The group cited a 2003 decision by the 11th U.S. Circuit Court of Appeals that, in its view, determined that disclosure is a condition for 527s to remain tax-exempt.

Hill, CLC’s tax program director and a professor of law at the University of Miami, told the IRS in a letter that certain 527s were taking the position that they may choose to pay the penalty while retaining their exempt status. That misunderstanding, Hill wrote, is furthered by erroneous guidance the IRS gave on its instructions accompanying 527 disclosure forms.

“The Campaign Legal Center urges you to issue public guidance making it clear that this practice is not consistent with exemption under section 527,” Hill wrote.

In an interview, Hill said she never heard back from the IRS after a perfunctory letter thanking the organization for its input.

The IRS has since updated its 527 disclosure form, but the section to which Hill referred remained untouched.

The IRS did not respond to requests for comment by press time.

Fred Wertheimer, president of Democracy 21 and advocate for campaign finance reform, had a slightly different take.

“There is a problem, and we solve it if we get these guys to register as political committees,” Wertheimer said.

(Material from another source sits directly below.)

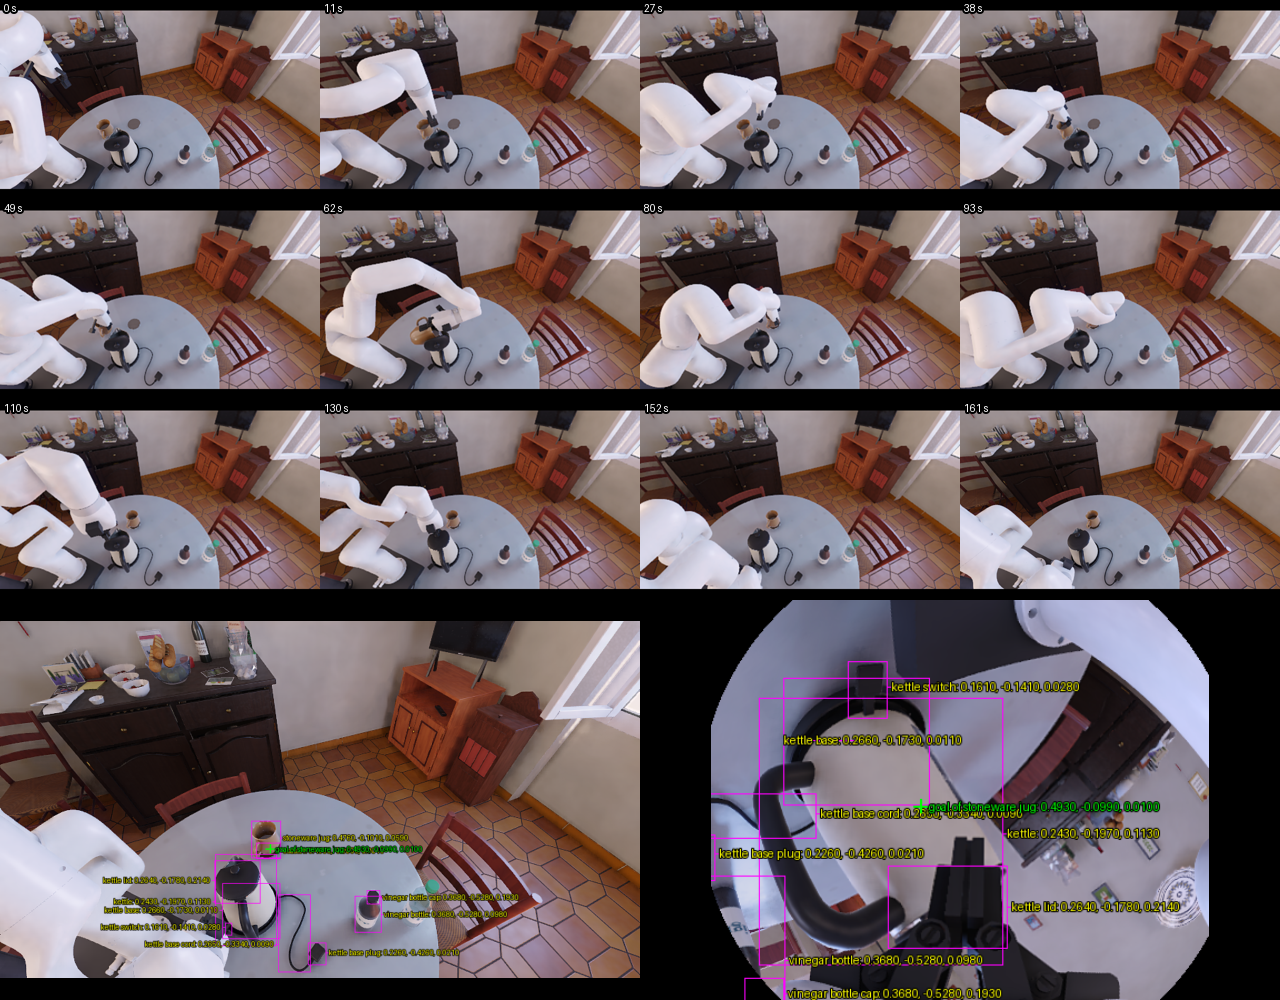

Legislation now before both chambers would require 527s to report their activities to the Federal Election Commission and bring them under the same contribution restrictions as the national parties and individual lawmakers’ campaign committees.

The Senate Rules and Administration Committee is set to mark up the bill today. It is not without significant opposition, however, as many independent groups believe it impinges on their First Amendment rights and would stifle political debate.